Maryvale Mall
- Location: Phoenix, Arizona, United States
- Coordinates: 33°29′51″N 112°10′15″W﻿ / ﻿33.49738°N 112.17080°W
- Opened: 1959
- Closed: 1993
- Developer: John F. Long
- Owner: Cartwright Elementary School District
- Stores: 3
- Floors: 1

= Maryvale Mall =

Maryvale Mall, originally known as Maryvale Shopping City, was a shopping mall in the Maryvale area of Phoenix, Arizona that, for a time, was the biggest shopping mall between Dallas, Texas and the West Coast.

The mall was located on 51st Avenue and Indian School Road. It was sold in the late-1990s to the Cartwright Elementary School District.

==History==
===Development===
Maryvale Shopping City was designed by Victor Gruen and developed by home builder John F. Long, who also planned and developed Maryvale, which he named after his wife.

The mall, which was built on a lot adjacent to an earlier retail development by Long that opened in 1956, was developed a way to give Maryvale residents a convenient place to shop. At the time, Maryvale was located west of the Phoenix city limits, and residents faced about a 20-minute drive to stores in Downtown Phoenix.

The shopping center was developed with 19 stores, 111000 sqft of retail space and 1,100 parking spaces, which included two supermarkets and a Bowling alley.

Plans for the shopping center's development were announced on July 26, 1958. At the time of the announcement, two stores, S. S. Kresge (later known as KMart) and Piggly Wiggly, were announced as tenants.

The shopping center's grand opening was a star-studded affair, as it was attended by Jim Backus, Jill St. John, and George Raft.

In 1974, the bowling alley was converted to a department store, in a project that carried a multi-million dollar price tag.

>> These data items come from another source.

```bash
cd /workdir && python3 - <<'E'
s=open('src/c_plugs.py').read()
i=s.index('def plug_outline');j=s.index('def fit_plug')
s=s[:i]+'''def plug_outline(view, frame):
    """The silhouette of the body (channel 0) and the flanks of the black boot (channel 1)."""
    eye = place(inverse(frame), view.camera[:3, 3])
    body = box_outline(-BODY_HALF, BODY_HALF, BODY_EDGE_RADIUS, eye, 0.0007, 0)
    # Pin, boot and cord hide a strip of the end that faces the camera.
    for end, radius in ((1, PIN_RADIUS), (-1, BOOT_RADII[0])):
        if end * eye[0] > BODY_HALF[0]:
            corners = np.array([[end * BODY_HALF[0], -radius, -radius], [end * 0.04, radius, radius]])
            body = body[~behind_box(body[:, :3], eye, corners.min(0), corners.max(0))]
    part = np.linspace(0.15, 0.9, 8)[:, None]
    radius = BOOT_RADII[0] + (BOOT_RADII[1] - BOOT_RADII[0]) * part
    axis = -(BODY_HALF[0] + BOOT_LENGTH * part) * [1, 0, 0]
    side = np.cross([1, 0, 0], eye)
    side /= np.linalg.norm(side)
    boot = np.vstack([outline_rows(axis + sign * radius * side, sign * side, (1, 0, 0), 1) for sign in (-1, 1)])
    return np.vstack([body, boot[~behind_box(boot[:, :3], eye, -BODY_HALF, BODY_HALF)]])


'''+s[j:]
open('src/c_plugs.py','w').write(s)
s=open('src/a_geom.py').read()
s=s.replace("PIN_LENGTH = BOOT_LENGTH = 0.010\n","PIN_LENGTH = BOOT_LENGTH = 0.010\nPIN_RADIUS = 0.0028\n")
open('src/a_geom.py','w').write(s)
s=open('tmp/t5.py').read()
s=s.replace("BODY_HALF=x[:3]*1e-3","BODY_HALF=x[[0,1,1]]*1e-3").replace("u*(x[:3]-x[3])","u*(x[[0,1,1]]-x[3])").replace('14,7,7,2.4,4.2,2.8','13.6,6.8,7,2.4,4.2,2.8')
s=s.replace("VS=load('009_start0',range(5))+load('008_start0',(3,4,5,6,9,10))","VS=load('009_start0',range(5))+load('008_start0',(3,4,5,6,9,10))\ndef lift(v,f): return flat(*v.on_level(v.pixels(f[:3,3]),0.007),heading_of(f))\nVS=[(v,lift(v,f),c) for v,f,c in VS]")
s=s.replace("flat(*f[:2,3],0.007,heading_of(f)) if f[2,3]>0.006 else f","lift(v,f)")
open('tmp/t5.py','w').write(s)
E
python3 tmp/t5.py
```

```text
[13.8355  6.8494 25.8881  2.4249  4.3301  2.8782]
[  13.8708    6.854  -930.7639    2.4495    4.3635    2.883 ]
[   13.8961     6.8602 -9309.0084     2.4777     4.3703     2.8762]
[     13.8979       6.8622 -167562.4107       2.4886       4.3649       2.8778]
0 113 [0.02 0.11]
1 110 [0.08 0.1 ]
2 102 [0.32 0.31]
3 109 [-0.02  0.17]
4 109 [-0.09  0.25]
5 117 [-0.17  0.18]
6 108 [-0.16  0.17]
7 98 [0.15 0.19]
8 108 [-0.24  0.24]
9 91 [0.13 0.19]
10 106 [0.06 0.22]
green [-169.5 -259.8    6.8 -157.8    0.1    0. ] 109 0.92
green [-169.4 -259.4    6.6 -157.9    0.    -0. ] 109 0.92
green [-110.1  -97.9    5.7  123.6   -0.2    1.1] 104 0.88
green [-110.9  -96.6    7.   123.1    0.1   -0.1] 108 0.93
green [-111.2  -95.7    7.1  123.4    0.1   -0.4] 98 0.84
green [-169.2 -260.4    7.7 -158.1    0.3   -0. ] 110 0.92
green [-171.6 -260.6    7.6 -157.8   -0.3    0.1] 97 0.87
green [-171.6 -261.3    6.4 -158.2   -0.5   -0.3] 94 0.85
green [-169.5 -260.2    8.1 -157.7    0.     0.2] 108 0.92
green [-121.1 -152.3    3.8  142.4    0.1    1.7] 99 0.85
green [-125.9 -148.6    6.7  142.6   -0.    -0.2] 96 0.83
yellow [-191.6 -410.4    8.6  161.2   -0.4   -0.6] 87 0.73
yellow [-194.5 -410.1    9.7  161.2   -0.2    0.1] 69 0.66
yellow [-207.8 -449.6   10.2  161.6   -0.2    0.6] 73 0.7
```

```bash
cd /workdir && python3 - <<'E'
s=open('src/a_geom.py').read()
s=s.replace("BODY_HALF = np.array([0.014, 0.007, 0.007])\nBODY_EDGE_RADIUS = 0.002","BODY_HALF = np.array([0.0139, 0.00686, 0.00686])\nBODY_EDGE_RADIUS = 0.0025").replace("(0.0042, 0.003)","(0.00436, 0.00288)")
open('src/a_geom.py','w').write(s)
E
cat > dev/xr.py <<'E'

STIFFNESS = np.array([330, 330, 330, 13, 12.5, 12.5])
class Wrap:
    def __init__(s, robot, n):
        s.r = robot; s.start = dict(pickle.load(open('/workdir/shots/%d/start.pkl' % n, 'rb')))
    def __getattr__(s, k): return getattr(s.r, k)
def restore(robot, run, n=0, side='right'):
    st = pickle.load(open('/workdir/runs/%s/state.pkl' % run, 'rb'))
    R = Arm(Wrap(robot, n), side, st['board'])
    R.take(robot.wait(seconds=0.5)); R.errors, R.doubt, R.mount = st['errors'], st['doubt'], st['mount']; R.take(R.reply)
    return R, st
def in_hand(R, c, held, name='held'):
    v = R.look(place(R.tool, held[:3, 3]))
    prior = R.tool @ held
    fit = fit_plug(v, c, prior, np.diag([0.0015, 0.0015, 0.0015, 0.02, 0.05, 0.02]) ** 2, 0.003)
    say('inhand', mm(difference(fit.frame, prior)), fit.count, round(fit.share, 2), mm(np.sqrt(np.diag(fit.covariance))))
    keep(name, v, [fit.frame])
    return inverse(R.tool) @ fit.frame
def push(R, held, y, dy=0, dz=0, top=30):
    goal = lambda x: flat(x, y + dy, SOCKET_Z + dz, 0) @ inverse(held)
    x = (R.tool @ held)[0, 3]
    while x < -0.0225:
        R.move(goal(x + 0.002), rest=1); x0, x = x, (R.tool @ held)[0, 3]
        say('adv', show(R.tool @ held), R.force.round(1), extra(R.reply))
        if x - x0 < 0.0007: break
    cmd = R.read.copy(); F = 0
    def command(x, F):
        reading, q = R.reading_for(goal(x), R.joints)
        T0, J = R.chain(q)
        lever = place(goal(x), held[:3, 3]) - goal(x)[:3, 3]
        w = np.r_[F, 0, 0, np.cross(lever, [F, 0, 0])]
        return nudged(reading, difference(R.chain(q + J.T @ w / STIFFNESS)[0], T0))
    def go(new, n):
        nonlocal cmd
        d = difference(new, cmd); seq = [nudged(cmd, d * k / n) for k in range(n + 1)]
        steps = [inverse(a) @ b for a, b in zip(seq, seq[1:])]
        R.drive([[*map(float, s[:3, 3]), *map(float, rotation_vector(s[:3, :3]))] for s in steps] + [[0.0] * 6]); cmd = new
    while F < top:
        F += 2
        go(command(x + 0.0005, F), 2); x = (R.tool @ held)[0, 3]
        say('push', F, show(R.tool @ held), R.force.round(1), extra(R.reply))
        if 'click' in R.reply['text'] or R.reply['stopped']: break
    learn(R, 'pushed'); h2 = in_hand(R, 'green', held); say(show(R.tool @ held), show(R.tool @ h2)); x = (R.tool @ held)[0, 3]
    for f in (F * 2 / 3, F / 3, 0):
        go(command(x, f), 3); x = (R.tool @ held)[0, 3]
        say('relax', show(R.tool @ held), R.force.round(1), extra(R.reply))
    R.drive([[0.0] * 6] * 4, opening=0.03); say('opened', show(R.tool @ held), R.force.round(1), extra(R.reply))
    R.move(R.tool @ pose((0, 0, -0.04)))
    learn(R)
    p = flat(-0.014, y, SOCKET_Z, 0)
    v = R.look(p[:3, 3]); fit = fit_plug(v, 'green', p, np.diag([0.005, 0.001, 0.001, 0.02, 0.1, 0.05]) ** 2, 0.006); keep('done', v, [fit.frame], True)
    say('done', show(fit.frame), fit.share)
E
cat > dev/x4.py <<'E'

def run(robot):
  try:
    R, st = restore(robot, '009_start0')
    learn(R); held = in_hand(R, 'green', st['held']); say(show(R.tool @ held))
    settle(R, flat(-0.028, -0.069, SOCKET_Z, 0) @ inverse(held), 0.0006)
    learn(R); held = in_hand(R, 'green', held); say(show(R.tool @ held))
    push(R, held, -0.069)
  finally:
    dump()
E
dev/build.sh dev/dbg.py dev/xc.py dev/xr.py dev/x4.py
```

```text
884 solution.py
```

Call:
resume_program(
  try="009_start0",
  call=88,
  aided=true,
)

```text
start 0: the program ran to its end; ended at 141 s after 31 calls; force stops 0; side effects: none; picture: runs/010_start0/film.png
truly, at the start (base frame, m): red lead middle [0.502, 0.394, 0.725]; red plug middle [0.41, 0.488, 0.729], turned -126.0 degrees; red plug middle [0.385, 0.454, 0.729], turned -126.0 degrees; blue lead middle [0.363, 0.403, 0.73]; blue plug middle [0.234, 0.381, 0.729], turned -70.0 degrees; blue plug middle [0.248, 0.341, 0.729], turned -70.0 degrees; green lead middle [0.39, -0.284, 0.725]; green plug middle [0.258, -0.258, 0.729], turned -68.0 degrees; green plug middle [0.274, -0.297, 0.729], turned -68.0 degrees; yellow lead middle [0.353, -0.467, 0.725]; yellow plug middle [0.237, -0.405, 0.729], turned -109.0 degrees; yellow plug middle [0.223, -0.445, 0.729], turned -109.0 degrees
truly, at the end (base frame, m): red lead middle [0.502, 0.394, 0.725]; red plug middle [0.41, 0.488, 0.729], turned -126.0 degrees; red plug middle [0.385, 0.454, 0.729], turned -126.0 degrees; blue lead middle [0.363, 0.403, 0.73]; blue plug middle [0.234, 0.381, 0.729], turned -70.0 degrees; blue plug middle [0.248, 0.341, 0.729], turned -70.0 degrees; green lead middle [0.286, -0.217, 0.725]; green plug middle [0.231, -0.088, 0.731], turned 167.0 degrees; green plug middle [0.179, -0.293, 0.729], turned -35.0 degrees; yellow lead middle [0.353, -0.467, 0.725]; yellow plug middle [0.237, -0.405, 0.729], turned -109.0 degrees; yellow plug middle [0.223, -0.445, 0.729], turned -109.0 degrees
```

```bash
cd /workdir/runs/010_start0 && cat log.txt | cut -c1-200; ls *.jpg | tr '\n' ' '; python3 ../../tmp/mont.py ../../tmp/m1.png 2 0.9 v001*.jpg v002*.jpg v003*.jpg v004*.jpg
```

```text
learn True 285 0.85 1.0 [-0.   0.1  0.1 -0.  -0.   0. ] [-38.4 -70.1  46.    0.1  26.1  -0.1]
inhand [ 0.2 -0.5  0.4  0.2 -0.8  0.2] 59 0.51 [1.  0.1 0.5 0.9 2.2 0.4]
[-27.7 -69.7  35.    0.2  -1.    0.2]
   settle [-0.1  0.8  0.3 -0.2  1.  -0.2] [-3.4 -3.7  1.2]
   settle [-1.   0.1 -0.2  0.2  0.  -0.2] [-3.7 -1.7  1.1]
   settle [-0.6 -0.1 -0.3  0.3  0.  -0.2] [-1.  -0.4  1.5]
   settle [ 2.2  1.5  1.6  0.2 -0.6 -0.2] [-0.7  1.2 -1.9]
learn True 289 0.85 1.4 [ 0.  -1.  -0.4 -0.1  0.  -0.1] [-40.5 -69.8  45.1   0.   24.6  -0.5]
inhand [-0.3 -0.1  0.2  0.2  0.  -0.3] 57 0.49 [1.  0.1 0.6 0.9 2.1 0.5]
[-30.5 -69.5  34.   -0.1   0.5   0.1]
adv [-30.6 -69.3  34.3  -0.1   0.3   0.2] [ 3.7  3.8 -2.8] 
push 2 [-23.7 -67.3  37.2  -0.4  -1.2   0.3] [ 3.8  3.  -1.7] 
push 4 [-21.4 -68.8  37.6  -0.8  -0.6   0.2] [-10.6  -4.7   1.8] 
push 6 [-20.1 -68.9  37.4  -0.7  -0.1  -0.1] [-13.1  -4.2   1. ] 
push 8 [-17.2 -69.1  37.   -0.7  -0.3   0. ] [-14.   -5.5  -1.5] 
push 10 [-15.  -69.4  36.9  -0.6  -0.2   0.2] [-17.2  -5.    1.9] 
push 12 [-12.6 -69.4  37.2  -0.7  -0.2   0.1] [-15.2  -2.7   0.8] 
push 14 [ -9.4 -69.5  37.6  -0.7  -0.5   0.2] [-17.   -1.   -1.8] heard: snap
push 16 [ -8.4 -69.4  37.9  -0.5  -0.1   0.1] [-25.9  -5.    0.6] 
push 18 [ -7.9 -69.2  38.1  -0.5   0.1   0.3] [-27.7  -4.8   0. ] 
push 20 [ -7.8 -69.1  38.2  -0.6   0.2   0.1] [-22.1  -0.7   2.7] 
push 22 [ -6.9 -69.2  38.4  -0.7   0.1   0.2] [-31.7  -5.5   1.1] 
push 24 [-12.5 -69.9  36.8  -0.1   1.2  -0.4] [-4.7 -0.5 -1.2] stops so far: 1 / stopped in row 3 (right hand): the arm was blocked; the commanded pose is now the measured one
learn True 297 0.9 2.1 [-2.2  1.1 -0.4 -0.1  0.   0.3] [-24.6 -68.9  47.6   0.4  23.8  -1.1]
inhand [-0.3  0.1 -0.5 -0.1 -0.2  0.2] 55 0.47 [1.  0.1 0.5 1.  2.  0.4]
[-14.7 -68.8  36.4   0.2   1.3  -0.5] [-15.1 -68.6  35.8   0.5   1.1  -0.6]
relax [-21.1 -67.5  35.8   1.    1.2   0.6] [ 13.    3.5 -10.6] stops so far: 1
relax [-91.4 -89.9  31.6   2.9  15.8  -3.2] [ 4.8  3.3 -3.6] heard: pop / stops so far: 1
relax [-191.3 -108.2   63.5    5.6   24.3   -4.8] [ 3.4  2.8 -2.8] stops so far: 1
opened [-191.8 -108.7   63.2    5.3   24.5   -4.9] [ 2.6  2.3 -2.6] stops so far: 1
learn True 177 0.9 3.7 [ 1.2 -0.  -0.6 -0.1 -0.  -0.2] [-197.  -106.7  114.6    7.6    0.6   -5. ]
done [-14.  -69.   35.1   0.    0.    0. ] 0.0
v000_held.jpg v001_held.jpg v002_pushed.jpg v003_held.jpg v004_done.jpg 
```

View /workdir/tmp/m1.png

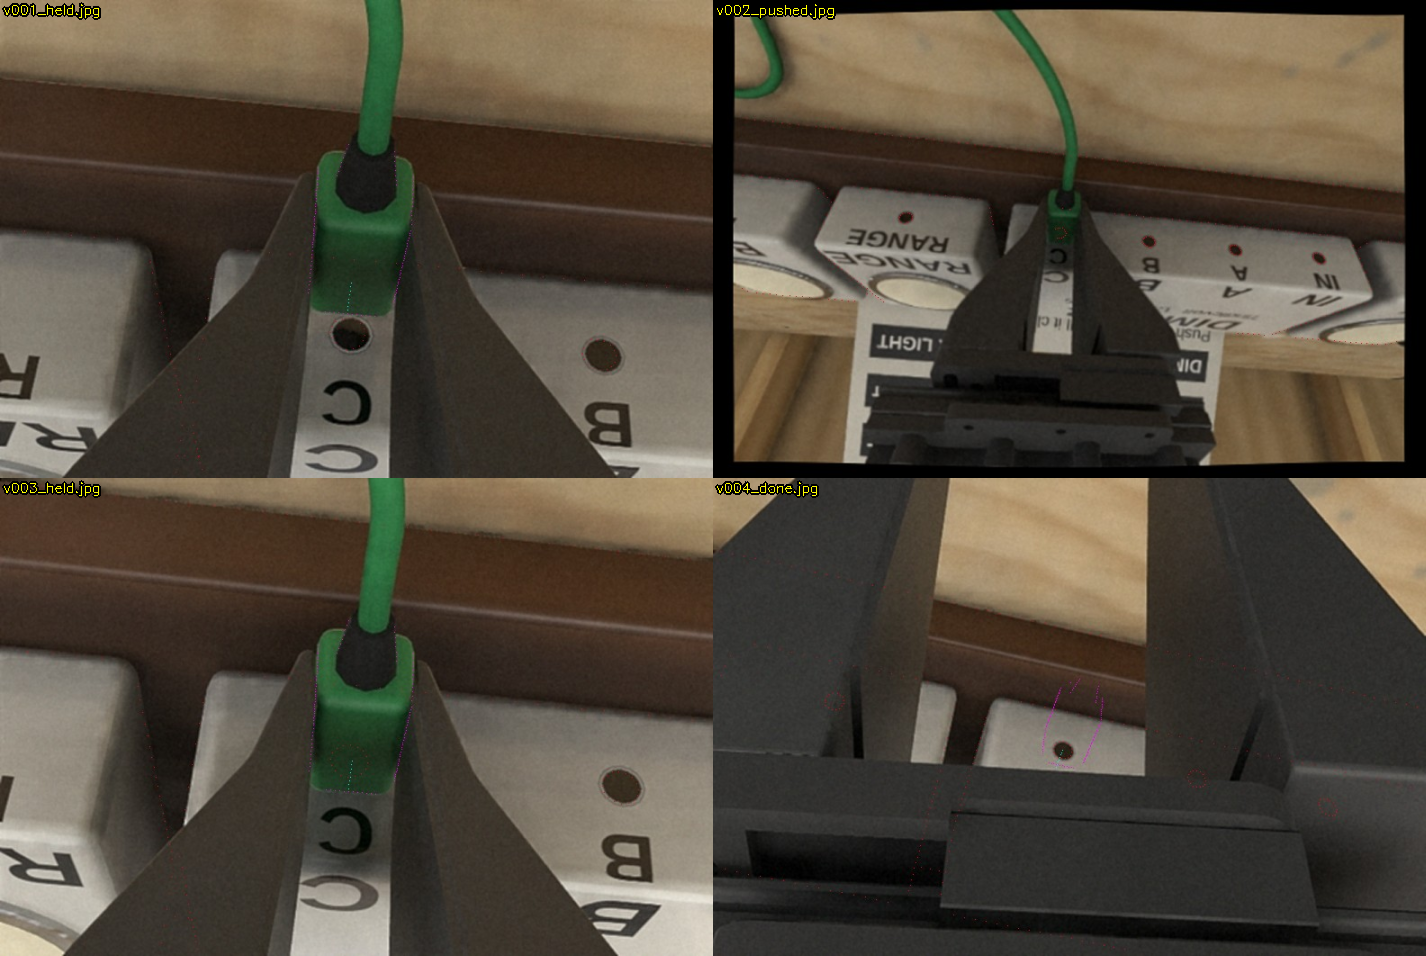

===Conversion to indoor mall===
In the late 1970s, Maryvale Shopping City was enclosed, expanded and given the new name Maryvale Mall, with a new wing of the mall anchored by Mervyn's.

The mall began to decline when Desert Sky Mall (originally named Westridge Mall) opened in 1981. Eventually, discount retailer Target moved into a mall that was once anchored by upscale department stores.

The mall was almost vacant by the mid 1990s, but the structure was noted to still be in good condition.

===Redevelopment===
In the 1990s, Long offered the mall property to Cartwright Elementary School District for $7.3M, with a stipulation that the external structure be preserved. The school district opened an elementary school and a middle school on the property between 2000 and 2001.

A former skating rink at the mall was converted to the district's first gymnasium, while a former movie theater became an auditorium. The parking lots were converted into athletic fields.